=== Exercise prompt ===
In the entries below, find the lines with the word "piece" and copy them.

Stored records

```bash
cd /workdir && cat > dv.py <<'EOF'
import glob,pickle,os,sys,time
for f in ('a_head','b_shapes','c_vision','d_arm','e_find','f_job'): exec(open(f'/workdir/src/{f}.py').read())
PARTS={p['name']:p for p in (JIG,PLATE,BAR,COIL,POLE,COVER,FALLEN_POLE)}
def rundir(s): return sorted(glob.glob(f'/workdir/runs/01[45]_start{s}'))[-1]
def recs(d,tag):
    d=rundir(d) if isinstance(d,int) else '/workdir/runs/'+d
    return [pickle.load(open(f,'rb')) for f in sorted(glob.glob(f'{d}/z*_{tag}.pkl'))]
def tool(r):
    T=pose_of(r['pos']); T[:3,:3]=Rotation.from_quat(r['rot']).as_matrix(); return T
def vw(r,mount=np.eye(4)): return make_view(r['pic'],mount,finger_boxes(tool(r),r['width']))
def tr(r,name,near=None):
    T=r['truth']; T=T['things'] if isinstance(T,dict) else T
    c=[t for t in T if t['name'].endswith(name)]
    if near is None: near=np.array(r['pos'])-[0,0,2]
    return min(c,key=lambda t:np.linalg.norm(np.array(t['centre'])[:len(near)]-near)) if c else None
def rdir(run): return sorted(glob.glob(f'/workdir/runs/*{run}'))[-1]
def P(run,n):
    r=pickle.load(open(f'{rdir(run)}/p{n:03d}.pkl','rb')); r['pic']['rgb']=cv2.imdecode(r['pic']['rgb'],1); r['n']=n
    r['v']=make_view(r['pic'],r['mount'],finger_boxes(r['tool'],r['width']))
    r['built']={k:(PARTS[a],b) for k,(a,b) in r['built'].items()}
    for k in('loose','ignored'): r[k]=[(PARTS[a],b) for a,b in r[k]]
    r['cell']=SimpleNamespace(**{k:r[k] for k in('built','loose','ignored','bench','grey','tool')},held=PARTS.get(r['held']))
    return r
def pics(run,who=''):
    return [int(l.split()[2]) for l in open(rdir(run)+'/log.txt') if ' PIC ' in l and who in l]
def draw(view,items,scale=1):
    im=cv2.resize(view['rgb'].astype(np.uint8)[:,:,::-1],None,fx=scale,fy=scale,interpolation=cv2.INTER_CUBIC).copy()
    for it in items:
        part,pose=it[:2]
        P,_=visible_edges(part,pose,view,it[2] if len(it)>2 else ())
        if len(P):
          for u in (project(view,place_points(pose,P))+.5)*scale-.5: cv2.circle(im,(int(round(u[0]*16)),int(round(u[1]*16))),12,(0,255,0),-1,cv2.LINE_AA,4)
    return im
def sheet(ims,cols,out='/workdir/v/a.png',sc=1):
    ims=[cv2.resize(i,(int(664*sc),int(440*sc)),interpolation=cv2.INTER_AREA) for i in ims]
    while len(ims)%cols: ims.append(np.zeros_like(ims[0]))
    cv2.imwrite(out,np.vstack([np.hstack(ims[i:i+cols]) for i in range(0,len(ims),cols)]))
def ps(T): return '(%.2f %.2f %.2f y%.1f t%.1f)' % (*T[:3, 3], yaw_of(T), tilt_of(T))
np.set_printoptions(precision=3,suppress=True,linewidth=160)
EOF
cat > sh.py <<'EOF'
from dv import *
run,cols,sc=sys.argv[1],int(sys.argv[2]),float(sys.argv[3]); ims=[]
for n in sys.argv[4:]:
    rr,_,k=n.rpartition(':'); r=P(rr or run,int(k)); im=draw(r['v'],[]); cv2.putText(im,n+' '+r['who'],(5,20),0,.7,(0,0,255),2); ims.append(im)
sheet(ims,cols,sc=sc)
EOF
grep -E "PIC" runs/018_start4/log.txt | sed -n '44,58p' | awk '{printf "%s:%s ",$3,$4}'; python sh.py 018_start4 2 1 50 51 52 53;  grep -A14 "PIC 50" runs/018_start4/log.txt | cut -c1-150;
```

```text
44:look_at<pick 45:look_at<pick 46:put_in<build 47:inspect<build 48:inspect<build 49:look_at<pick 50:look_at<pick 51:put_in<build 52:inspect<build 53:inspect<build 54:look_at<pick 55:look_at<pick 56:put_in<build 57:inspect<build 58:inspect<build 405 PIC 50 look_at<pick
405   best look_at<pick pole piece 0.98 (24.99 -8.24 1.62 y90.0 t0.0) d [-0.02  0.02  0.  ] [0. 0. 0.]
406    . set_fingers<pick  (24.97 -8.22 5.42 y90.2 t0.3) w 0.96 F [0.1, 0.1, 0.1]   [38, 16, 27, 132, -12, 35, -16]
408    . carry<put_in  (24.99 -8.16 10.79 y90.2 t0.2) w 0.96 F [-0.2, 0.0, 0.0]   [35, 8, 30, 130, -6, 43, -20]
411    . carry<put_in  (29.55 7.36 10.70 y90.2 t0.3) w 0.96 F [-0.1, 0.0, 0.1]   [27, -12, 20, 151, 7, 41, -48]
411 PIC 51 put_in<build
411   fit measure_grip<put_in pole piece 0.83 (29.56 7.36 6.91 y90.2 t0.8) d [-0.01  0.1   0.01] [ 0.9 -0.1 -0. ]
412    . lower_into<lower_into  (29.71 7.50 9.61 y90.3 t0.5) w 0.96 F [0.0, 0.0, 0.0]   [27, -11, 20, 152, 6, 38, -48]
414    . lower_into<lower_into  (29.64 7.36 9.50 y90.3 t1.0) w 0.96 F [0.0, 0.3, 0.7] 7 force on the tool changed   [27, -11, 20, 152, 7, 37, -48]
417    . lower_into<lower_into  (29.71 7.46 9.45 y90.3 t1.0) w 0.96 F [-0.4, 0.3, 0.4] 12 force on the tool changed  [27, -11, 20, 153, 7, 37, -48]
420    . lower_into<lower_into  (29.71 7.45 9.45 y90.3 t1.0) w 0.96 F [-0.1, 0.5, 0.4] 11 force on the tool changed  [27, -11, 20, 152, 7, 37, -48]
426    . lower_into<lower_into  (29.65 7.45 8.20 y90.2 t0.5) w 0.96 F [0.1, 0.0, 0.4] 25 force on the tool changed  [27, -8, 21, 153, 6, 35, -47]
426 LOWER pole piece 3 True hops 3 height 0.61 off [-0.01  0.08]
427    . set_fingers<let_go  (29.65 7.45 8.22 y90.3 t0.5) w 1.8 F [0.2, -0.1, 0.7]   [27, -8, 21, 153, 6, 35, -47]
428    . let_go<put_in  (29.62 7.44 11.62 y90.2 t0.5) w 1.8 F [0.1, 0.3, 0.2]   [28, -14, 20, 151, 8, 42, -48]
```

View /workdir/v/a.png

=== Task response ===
405   best look_at<pick pole piece 0.98 (24.99 -8.24 1.62 y90.0 t0.0) d [-0.02  0.02  0.  ] [0. 0. 0.]
411   fit measure_grip<put_in pole piece 0.83 (29.56 7.36 6.91 y90.2 t0.8) d [-0.01  0.1   0.01] [ 0.9 -0.1 -0. ]
426 LOWER pole piece 3 True hops 3 height 0.61 off [-0.01  0.08]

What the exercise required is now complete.